Os donos da clínica controlavam todos os aspectos da vida dos internos, monitorando as visitas e as ligações telefônicas. Sônia se recorda das ameaças de agressão caso alguém contasse para as famílias sobre o que acontecia. As ligações eram vigiadas de perto e as visitas, raras, eram permitidas somente sob a vigilância de um monitor. “Se você contasse alguma coisa, você apanhava”, relata.
O isolamento imposto a Sônia foi tão intenso que sua própria família começou a acreditar nas mentiras ditas pela administração da clínica.
Seu irmão, responsável pelo pagamento e pela liberação das visitas, foi convencido de que Sônia estava instável e inventando coisas devido à abstinência.
Ele bloqueou suas visitas e, após sua fuga, cortou o contato. “Eles manipularam minha família. Meu irmão acha que eu sou uma drogada que roubou um carro”, desabafa.
A reportagem buscou contato com a defesa da clínica, mas não obteve retorno até a publicação.
Liberdade
A fuga de Sônia foi uma oportunidade quase milagrosa. Depois de três meses internada, em março deste ano, ela e outras duas internas recebem um carro para buscar uma nova paciente à força, um “resgate” ordenado pela clínica.
No meio do caminho, a mãe da paciente ligou informando que havia desistido. Ao retornarem, deixaram a dona da clínica em casa e, entre conversas e angústia, decidiram não voltar mais. “A gente pensou, ‘vamos voltar por quê? Só sofremos lá”, conta.
Sem um plano concreto, as três mulheres foram para um hotel para conversar e decidir o que fazer, uma delas decidiu se separar para ir procurar drogas.
Então as outras duas passaram o fim de semana mudando de hotel em hotel, tremendo serem capturadas. Elas se escondiam, desconfiavam de qualquer movimento e lutavam para manter a calma enquanto buscavam apoio.
No fim, as mulheres encontraram ajuda com um policial conhecido, que as levou até a delegacia, onde os donos já haviam feito uma denuncia sobre o roubo de um outro carro que nunca esteve com elas.

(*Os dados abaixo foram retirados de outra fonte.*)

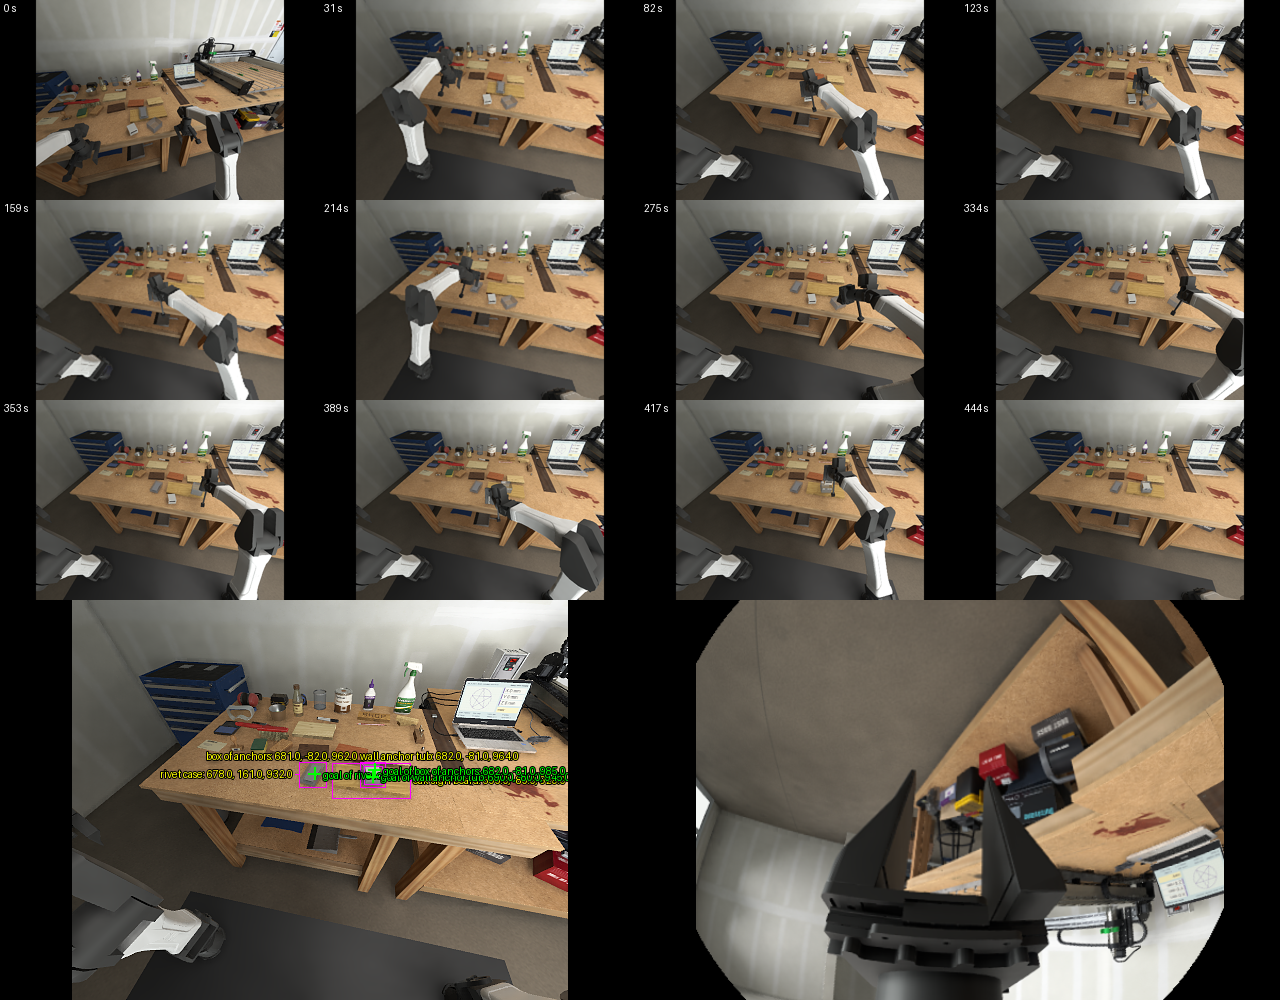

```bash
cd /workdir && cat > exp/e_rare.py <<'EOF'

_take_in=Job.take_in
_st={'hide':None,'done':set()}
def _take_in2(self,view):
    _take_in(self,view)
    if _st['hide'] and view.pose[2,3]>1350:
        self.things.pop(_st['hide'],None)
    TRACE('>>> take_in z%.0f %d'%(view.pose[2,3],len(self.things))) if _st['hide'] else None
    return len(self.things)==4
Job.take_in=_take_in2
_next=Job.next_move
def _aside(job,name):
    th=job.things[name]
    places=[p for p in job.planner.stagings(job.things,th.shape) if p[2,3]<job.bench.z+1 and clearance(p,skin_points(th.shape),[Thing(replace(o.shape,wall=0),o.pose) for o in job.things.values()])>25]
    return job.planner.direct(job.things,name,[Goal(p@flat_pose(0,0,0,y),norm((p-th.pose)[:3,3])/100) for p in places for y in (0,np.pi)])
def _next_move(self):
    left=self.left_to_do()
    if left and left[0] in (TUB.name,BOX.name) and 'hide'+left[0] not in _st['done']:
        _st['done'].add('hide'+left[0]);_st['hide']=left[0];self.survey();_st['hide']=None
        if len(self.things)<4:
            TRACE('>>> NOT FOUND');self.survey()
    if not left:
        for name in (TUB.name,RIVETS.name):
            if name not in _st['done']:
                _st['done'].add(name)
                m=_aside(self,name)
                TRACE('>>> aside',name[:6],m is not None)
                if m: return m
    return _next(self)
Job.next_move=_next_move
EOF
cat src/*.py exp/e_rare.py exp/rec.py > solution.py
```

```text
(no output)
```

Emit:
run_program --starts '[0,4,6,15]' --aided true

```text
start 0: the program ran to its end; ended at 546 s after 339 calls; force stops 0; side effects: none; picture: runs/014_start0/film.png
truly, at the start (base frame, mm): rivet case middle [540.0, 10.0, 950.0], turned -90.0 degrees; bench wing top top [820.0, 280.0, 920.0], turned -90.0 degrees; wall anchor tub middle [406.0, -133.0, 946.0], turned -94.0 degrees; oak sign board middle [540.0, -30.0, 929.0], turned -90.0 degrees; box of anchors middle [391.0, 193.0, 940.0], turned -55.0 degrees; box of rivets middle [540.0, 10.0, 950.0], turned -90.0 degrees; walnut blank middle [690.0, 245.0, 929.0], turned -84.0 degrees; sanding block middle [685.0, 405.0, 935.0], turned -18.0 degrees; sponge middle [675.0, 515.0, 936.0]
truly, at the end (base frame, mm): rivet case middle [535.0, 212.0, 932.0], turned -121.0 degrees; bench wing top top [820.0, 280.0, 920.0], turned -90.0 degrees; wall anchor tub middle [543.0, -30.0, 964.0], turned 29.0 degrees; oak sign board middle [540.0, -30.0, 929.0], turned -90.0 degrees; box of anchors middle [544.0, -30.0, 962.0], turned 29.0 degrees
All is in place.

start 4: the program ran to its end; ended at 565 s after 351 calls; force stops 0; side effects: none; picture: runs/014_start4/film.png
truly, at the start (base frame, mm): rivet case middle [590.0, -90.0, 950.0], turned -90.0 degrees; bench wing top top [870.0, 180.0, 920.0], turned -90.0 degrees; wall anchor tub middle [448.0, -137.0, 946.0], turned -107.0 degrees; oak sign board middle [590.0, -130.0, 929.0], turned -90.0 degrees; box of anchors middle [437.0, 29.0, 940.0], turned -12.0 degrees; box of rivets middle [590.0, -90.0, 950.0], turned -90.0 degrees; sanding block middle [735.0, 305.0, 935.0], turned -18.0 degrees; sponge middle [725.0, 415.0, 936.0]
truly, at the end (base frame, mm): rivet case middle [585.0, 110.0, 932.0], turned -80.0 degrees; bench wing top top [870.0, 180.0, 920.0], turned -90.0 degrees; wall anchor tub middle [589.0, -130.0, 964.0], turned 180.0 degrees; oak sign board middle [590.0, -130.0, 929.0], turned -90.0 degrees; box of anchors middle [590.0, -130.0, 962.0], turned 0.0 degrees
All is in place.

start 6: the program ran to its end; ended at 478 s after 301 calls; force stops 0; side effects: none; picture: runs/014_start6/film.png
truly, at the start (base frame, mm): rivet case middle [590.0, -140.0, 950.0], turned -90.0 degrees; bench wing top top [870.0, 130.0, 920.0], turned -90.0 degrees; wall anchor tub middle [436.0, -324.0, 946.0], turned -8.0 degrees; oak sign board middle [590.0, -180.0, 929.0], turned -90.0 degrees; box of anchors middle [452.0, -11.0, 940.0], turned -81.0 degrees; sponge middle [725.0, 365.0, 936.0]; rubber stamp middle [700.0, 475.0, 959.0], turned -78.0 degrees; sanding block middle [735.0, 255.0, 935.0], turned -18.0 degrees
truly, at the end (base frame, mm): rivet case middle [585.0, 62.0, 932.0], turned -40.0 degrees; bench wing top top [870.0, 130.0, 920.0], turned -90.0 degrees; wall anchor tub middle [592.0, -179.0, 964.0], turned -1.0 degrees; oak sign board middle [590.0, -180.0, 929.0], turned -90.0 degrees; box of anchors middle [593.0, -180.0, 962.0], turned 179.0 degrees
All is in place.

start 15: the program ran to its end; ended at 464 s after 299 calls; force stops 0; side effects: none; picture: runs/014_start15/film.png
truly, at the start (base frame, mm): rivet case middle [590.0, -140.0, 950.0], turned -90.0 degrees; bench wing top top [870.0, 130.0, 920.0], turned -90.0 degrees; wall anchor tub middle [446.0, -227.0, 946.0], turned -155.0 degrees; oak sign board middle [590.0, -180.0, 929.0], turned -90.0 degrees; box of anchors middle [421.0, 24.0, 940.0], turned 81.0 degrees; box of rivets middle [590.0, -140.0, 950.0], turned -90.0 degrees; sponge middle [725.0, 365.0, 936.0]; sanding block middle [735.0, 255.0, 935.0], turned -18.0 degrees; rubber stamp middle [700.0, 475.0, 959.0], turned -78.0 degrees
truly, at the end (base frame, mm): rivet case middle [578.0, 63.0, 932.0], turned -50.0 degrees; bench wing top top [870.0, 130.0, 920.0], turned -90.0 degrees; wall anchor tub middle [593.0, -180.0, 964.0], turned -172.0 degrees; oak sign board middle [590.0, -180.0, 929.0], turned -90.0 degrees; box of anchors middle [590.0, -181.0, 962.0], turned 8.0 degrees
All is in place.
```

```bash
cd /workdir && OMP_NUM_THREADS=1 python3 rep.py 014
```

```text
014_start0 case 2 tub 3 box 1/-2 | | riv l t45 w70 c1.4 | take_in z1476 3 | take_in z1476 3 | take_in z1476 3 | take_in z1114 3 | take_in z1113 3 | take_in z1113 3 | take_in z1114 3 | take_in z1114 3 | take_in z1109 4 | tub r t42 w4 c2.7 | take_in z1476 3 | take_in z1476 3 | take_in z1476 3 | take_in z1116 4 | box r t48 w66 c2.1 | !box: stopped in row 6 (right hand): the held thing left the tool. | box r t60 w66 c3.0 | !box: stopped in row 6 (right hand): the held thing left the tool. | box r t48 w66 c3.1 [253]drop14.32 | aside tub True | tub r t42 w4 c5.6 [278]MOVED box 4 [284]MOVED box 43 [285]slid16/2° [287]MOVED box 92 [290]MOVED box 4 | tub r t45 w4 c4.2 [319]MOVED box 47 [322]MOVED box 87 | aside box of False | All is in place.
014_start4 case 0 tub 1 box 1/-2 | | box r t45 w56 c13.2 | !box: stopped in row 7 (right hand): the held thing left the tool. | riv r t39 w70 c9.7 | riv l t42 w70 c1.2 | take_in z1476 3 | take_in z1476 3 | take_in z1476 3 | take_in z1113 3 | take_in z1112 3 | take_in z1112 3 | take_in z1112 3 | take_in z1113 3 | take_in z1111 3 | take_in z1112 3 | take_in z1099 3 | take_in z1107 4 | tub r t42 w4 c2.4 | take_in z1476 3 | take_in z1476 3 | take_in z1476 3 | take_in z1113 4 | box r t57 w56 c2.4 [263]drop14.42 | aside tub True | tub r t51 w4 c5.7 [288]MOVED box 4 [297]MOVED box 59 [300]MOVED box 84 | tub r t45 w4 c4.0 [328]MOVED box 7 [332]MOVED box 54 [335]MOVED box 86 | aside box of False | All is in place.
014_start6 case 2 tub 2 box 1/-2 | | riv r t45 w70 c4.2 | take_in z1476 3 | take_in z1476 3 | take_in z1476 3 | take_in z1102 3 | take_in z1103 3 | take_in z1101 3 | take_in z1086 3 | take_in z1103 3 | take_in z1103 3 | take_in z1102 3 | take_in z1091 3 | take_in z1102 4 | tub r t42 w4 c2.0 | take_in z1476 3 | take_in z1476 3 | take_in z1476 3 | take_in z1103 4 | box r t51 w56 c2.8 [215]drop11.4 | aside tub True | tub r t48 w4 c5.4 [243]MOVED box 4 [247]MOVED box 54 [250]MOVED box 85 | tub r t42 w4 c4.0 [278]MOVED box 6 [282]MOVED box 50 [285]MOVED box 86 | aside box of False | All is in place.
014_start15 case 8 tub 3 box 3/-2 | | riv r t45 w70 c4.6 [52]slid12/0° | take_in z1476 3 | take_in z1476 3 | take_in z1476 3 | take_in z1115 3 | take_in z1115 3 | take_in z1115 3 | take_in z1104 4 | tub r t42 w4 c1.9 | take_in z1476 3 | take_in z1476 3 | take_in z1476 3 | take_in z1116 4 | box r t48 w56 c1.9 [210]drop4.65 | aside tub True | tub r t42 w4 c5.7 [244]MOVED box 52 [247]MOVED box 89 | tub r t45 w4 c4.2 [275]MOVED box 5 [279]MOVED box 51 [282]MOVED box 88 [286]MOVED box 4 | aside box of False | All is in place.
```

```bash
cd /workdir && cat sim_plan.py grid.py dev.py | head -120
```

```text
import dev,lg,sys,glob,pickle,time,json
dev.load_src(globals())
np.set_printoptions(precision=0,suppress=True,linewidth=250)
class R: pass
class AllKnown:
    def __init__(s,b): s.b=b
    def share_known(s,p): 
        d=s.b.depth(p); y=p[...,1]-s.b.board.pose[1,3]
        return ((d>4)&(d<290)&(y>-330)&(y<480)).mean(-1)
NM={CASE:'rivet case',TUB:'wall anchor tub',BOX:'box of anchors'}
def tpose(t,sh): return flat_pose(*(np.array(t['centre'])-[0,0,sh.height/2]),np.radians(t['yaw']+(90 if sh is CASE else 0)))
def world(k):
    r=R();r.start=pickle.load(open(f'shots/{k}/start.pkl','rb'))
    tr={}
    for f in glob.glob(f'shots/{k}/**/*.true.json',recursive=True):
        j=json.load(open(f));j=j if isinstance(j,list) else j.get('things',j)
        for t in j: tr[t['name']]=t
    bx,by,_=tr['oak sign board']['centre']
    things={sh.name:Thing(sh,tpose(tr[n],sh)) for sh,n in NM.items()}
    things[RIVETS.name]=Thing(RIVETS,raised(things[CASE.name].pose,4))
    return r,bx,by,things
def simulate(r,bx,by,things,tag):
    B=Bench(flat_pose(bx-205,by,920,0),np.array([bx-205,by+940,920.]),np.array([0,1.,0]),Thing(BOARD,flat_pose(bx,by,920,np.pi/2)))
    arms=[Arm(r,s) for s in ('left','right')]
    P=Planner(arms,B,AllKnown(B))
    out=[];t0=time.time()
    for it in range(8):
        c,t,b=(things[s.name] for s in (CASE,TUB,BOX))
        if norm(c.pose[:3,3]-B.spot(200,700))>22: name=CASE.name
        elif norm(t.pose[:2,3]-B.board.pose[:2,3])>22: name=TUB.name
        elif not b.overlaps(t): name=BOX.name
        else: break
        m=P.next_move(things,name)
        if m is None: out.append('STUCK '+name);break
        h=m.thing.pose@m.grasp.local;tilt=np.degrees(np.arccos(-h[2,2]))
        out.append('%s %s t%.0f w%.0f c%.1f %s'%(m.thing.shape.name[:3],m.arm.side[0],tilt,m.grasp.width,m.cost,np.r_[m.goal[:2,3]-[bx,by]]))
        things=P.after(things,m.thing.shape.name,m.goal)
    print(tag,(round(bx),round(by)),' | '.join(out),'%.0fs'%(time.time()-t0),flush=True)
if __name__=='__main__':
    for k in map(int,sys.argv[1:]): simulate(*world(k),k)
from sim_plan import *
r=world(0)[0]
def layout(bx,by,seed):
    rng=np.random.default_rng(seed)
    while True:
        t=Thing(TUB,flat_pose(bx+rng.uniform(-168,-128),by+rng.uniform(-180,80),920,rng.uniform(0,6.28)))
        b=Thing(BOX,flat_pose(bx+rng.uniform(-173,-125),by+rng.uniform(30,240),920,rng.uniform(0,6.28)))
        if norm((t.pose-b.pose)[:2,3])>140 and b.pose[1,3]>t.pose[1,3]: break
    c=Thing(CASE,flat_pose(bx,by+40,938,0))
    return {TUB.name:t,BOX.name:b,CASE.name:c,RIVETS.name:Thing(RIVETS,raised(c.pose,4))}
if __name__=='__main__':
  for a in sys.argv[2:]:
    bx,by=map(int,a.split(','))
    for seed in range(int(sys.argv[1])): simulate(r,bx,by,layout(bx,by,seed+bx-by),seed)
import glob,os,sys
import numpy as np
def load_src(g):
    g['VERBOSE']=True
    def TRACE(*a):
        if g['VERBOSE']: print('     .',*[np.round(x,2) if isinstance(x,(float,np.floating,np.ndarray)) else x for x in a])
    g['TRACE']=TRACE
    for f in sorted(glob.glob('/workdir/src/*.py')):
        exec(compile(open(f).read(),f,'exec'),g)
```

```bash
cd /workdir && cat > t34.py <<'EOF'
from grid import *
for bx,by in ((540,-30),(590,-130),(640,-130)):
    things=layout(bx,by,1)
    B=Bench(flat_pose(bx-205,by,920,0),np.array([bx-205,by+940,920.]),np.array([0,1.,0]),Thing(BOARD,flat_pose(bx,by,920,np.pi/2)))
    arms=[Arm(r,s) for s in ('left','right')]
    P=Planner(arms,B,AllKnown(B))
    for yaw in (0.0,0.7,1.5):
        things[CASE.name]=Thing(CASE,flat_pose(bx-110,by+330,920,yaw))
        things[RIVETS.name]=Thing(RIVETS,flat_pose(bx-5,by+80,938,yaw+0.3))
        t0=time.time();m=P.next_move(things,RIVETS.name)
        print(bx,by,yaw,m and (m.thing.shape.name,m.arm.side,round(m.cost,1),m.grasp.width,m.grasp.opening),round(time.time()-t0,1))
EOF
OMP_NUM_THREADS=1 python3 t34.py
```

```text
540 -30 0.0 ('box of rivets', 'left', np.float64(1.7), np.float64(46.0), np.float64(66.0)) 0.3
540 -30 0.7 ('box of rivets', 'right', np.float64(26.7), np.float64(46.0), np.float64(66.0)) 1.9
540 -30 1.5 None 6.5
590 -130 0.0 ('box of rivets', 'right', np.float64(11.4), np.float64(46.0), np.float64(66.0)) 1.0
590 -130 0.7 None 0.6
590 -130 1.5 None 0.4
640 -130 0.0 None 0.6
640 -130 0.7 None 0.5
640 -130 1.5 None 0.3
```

Na delegacia elas entregaram a chave do carro e denunciaram a clínica. Mesmo após a denúncia, Sônia se viu ameaçada novamente, pois os donos chegaram à delegacia para confrontá-la.
“Eles começaram a gritar e ameaçar a gente na frente dos policiais”, lembra.
Vida após a fuga
Desde que deixou a clínica, Sônia luta para reconstruir sua vida. Impedida de ver os próprios filhos e ainda em busca de estabilidade emocional, ela tenta superar os traumas enquanto faz tratamento. A batalha para retomar o contato com os filhos e recuperar a confiança da família continua. “Eu só quero o direito de ver os meus filhos”, diz emocionada.
Sônia ainda carrega as lembranças dolorosas dos abusos, das agressões e do medo constante que viveu na clínica. Sua história, além de ser uma denúncia de um sistema falho e perigoso, é um grito de alerta para todos que buscam apoio em locais de recuperação. Hoje, ela vê a fuga como um renascimento. “Ou eu estaria morta hoje, ou teria matado alguém ali dentro, eu não aguentava mais nada”, finaliza.
O que diz a advogada
A representação de Sônia alega que os donos da clínica já respondem a ação cível de indenização pelos danos causados.
A advogada acrescenta que, por terem cometido vários crimes, o titular da ação penal é o Ministério Público. “Nossa cliente, assim como os demais ex-internos, é uma vítima”, diz.
A advogada diz ainda que não sabe ao certo se o caso pode se tornar um precedente.
“Estamos aguardando a audiência no processo indenizatório cível. Uma eventual ação criminal fica a critério do Ministério Público”, conta.
Ela chama atenção também para o cuidado que as famílias precisam tomar antes de internar alguém. “É preciso se certificar de que a clínica é regularmente autorizada e devidamente licenciada para prestar tratamentos terapêuticos. Além de saber quem são os médicos e psicólogos responsáveis, e se as instalações são adequadas”, explica.